It's an affront to voters to keep running false ads

October 13, 1998|By Michael Olesker

TUESDAY morning questions: 1. Why do politicians run television commercials after they've been proved fraudulent? Ellen Sauerbrey accuses Parris Glendening of "building stadiums instead of schools." Glendening put $270 million into two football parks, yeah - but he also put $633 million into school construction. Sauerbrey says D.C. Metro expansion into Maryland's suburbs will mean crippling gasoline taxes. "Even the House Speaker says it means higher taxes. Up to 50 cents a gallon," the Sauerbrey ads claim. The House Speaker, Casper Taylor, calls this misquote "a bold-faced, belligerent lie." But the ads continue to run. Is there an assumption that voters are too dumb to care about facts?

2. Have we got people in the legal system to replace a man like Bob Watts? The good judge, who died last week, wasn't just a student of the law. He was a healer, a seeker of common ground, a gentle soul even in the most unsettling times.

3. Is there a betting line on Ray Miller returning as Orioles manager? Don't be too quick with your money. Among O's execs, there's increasing talk that Miller's not the right guy, that he hasn't the stature to deal with high-paid veterans, and that the team's late-season rollover is the tip-off on his lack of control.

4. Are there any listeners out there who don't understand that our right-wing radio talk show hosts - you know who they are, the boys pathetically donning their Rush Limbaugh-wannabe costumes - are nothing but front men for the Republican party? They're entitled to a political point of view, but how is it possible, in their consistent blasting of all things "liberal" and Democratic, that there's never a whisper of criticism of anyone Republican?

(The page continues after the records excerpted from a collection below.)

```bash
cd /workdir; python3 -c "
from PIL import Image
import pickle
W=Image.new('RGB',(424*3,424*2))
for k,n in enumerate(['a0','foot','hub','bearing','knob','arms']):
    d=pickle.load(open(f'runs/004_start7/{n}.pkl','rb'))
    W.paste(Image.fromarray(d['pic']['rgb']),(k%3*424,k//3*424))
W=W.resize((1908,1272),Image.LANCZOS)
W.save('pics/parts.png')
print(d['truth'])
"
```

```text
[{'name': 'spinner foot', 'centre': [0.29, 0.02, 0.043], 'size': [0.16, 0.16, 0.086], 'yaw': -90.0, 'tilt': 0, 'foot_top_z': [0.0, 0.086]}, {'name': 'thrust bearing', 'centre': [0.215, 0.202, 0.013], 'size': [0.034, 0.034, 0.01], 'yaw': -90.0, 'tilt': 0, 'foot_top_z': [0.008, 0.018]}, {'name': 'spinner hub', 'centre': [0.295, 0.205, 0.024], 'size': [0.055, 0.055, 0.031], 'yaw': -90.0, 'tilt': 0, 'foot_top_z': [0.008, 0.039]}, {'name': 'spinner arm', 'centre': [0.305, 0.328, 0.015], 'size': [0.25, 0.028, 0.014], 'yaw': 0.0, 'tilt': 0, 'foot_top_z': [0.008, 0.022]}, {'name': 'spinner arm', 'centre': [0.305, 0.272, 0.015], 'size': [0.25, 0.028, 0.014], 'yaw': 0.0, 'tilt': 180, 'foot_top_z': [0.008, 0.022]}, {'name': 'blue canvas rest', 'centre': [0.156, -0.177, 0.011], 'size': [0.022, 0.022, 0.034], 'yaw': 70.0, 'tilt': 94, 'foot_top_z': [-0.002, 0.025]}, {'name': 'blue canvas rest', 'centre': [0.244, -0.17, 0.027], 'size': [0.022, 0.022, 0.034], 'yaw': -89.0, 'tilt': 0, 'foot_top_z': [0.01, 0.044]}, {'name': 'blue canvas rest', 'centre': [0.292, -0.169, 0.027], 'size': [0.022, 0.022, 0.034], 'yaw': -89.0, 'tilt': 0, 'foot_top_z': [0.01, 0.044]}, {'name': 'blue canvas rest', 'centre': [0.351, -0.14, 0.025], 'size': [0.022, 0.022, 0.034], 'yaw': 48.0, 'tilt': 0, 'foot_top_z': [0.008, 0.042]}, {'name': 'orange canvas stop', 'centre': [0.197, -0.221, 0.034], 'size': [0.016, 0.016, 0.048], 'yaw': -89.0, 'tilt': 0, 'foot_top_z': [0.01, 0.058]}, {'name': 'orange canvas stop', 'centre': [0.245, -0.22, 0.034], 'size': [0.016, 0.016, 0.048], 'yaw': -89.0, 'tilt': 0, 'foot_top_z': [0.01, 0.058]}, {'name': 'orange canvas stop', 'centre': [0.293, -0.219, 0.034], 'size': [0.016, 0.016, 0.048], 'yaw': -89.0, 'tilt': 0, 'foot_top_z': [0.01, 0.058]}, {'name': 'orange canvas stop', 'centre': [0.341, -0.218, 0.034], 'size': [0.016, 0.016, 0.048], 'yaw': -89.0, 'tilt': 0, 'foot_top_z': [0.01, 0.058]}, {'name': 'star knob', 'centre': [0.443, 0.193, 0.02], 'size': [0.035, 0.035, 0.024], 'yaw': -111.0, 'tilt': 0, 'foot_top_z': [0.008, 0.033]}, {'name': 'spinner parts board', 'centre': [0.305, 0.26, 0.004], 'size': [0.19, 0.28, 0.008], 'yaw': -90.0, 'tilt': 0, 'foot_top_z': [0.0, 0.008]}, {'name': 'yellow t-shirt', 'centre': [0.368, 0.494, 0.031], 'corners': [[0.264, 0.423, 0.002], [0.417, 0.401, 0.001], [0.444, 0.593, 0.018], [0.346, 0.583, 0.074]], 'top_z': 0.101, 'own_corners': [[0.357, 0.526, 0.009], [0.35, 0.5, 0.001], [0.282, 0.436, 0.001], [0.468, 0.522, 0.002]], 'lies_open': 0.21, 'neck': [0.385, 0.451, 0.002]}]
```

5. Remember four years ago, when Glendening became governor while winning only three jurisdictions? He might not win those three now - certainly not by such big margins - and it's a clear reflection of political trust. He's never overcome the pension deal, the campaign money, and the slot machine controversy with Kurt Schmoke.

6. Speaking of whom: Does Schmoke's endorsement of Glendening carry any weight, after the bellicose blasting he gave the governor last spring during Schmoke's springtime flirtation with Eileen Rehrmann?

7. Want to make your taste buds give you a standing ovation? The Cafe Madrid Restaurant, on Broadway at the northern tip of Fells Point, has wonderful Spanish food and charming atmosphere.

8. Ever wonder how Rouse & Co., the morning jocks on WQSR-105.7 FM, have lasted long enough to celebrate their 10th anniversary on Baltimore radio? Simple. They've shown you can be funny, and cutting edge, and still keep it good-natured.

9. Happy you bought those Ravens' season tickets? Actually, despite that deflating loss Sunday, these guys may only lack one thing: a sense of how good they can be. There's some spectacular talent there just waiting to explode.

10. Whatever happened to those rumors of Kweisi Mfume running for mayor of Baltimore? And the rumors of Carl Stokes running? Is everybody waiting for Schmoke to make up his mind about campaigning for a fourth term?

11. Been to Westminster lately? Walk along parts of Main Street, and you think you're strolling through a Norman Rockwell painting.

12. Is that really Ross Pierpont campaigning for Barbara Mikulski's U.S. senate seat? What joy! What happiness! Pierpont's been in every political race since the changeover to electricity, and he never wins, but he always livens the debate.

13. Speaking of which: What's holding up televised gubernatorial debates? Whoever stands in the way of Glendening and Sauerbrey meeting should be held accountable. We need more than 30-second commercial spots, sometimes disconnected from reality, to find out what these candidates really stand for.

14. What's the talk about putting Mike Flanagan back in the Orioles' broadcast booth? Flanagan's fine, but the current color guy isn't the real problem. The ballclub may never get another first-rate announcer, as long as ownership is weighing every word for signs of parochial loyalty.

15. Been to the new Barnes & Noble at the Inner Harbor? You'll love the care taken by the Cordish Co. to incorporate so much ambience and history of the community into the new setting.

16. Anybody getting phone calls from Linda Tripp? That grand jury meeting in Ellicott City may not be able to indict her on criminal charges - there are legal technicalities - and, unfortunately, there are no criminal charges for violating the laws of common decency.

17. How's this for opposing pitchers on opening day of the World Series: ex-Oriole David Wells vs. ex-Oriole Kevin Brown. We're not eating our hearts out around here, are we?